Gene Patent Case Heads Back to Court

The court battle over the legality of gene patents, which will affect the future of genetic disease diagnostics, heads back to court this summer.

On July 20, 2012, the battle over the patenting of genetic discoveries will resume. That is when the US Court of Appeals for the Federal Circuit is set to hear another round of arguments over the validity of patents Myriad Genetics holds on isolated gene sequences in the BRCA1 and BRCA2 cancer gene and on screening potential cancer therapeutics via changes in cell growth rates. The federal government has granted thousands of patents on similar genetic discoveries.

In the end, the outcome will have an impact on funding availability for future biotech research.

In July 2011, the appellate court upheld the composition claims on Myriad’s patents. The plaintiffs in that case—who included Association for Molecular Pathology (AMP), American College of Medical Genetics, and American Society for Clinical Pathology—argued that genes were “products of nature” and therefore not patentable. Their concerns, as voiced by AMP president Jan Nowak, are that "gene patents can serve as a disincentive to innovation in molecular testing because they deny access to a vital baseline of genomic information."

On the other hand, however, if barriers to the patenting genetic discoveries are introduced, "it's going to be harder for small companies with technologies in the diagnostic testing area to get funding," predicted biotech patent lawyer Matthew S. Gibson from the law firm McAfee & Taft in Oklahoma City.

In March, US Supreme Court sent the case back to the Federal Circuit, instructing the judges to take a new look at the issue. That reexamination is to be based on a unanimous decision the high court handed down in another key genetic patent case: Mayo v. Prometheus. In that case, a group of patents on a way to determine the proper dose of thiopurine drugs for an ulcerative colitis patient by measuring the levels of a particular thiopurine metabolite was challenged.

Under US patent law, discoveries cannot be patented if they are merely laws of nature. Gibson said: "Although the patent was based on a new and useful discovery of the correlation between metabolite levels and indications of toxicity and efficacy, the Supreme Court held that the mere discovery of this correlation and the application of it using routine, conventional activity was not enough."

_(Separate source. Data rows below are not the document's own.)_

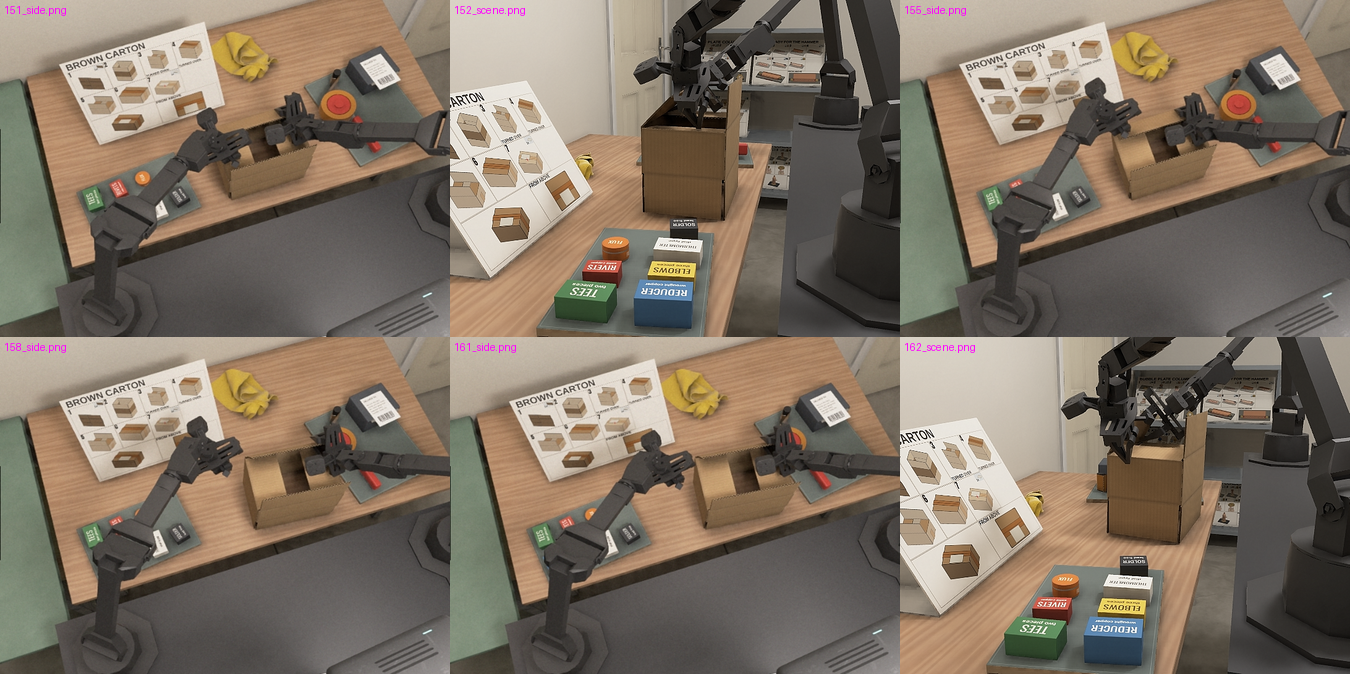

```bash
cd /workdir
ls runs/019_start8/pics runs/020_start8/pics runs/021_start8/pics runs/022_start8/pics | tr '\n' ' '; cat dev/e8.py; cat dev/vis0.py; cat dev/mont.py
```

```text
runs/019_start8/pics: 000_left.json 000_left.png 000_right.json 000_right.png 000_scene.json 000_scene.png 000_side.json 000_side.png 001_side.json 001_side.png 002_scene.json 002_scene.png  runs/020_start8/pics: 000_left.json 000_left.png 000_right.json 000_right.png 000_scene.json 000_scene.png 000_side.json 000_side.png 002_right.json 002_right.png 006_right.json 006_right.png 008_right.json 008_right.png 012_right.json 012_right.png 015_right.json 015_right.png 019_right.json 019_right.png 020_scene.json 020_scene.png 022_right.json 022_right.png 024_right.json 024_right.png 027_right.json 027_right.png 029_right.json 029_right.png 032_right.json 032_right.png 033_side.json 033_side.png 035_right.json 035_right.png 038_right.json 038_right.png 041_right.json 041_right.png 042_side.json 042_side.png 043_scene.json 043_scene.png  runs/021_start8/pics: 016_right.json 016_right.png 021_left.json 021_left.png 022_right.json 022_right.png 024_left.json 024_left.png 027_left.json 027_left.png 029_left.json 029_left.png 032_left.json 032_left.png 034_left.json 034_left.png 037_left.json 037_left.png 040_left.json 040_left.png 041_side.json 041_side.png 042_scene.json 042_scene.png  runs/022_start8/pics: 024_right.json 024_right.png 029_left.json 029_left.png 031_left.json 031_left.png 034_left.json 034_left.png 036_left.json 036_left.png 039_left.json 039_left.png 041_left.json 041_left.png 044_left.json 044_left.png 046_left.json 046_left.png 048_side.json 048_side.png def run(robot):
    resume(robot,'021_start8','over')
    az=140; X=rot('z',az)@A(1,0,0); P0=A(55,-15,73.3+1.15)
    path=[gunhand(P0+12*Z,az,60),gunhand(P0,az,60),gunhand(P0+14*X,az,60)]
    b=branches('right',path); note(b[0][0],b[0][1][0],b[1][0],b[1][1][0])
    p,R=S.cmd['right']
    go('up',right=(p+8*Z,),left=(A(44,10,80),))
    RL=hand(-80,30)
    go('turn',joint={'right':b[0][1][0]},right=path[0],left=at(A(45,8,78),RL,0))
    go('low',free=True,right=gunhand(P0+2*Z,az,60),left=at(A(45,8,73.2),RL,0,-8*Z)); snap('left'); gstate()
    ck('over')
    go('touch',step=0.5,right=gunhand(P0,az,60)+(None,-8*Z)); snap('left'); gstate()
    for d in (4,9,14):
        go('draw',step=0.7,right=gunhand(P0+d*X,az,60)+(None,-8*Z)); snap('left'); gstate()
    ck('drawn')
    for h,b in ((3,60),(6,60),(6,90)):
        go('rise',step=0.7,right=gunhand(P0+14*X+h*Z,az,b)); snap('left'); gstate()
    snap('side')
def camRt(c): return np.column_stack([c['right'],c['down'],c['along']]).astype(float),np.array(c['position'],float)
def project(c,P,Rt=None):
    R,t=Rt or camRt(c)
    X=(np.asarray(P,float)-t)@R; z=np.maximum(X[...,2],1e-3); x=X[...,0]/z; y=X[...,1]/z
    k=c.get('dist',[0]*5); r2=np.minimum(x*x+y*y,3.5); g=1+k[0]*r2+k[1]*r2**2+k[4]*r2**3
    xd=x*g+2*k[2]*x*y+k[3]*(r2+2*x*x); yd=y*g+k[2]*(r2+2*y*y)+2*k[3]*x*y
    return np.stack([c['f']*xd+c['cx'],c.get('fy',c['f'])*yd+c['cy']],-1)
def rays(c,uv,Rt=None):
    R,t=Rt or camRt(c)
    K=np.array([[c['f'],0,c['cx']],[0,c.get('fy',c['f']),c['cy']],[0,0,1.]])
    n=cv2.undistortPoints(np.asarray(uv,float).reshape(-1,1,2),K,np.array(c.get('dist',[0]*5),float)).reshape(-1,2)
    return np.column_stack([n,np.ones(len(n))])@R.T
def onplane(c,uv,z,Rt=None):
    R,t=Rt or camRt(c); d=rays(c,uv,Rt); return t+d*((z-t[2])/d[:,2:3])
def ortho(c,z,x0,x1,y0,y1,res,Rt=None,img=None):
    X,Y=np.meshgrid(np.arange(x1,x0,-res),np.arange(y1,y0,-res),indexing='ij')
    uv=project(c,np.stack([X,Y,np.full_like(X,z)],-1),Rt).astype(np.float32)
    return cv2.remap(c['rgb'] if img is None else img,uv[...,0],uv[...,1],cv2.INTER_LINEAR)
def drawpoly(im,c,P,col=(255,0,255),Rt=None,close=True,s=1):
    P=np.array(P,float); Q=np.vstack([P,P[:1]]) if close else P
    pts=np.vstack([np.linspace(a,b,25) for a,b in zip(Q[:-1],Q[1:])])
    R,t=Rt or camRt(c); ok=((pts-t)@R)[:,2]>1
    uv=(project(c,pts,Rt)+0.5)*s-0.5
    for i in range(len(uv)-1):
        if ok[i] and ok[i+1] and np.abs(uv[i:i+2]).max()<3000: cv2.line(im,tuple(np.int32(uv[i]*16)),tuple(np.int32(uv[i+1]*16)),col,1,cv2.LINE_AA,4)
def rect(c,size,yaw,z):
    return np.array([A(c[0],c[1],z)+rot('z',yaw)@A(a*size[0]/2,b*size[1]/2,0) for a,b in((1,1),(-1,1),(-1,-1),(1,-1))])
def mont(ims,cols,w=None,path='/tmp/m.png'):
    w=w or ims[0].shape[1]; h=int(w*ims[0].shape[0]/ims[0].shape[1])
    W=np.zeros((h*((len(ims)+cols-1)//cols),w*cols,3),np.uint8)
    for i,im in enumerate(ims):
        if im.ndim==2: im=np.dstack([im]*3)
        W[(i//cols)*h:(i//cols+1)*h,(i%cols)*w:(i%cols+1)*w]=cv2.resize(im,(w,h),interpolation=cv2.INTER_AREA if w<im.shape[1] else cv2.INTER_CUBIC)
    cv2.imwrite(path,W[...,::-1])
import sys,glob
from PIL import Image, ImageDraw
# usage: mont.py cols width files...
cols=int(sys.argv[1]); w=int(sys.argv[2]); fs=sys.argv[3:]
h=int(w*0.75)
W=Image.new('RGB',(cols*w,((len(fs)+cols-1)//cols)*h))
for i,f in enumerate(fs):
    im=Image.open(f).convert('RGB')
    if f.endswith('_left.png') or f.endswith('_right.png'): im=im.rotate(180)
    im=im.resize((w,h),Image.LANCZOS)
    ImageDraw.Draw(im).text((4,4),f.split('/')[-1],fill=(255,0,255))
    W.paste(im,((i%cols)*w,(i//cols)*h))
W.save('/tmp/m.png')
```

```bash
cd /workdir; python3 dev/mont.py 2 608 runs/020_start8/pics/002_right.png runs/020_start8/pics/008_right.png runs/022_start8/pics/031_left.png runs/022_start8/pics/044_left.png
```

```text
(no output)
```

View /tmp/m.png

According to John M. Conley, a law professor associated with the University of North Carolina Center for Genomics and Society, "the message is out that you can't patent just anything. There are some limits."

Now, the arguments will be over just what those limits are. Last year, the judges held that because the BRCA patents cover "isolated" DNA molecules that do not occur in nature, they are patentable. "Prometheus has literally nothing to do with product claims," Conley noted. But that decision may signal to the appellate judges that they should be stricter when considering whether a discovery is just a law of nature.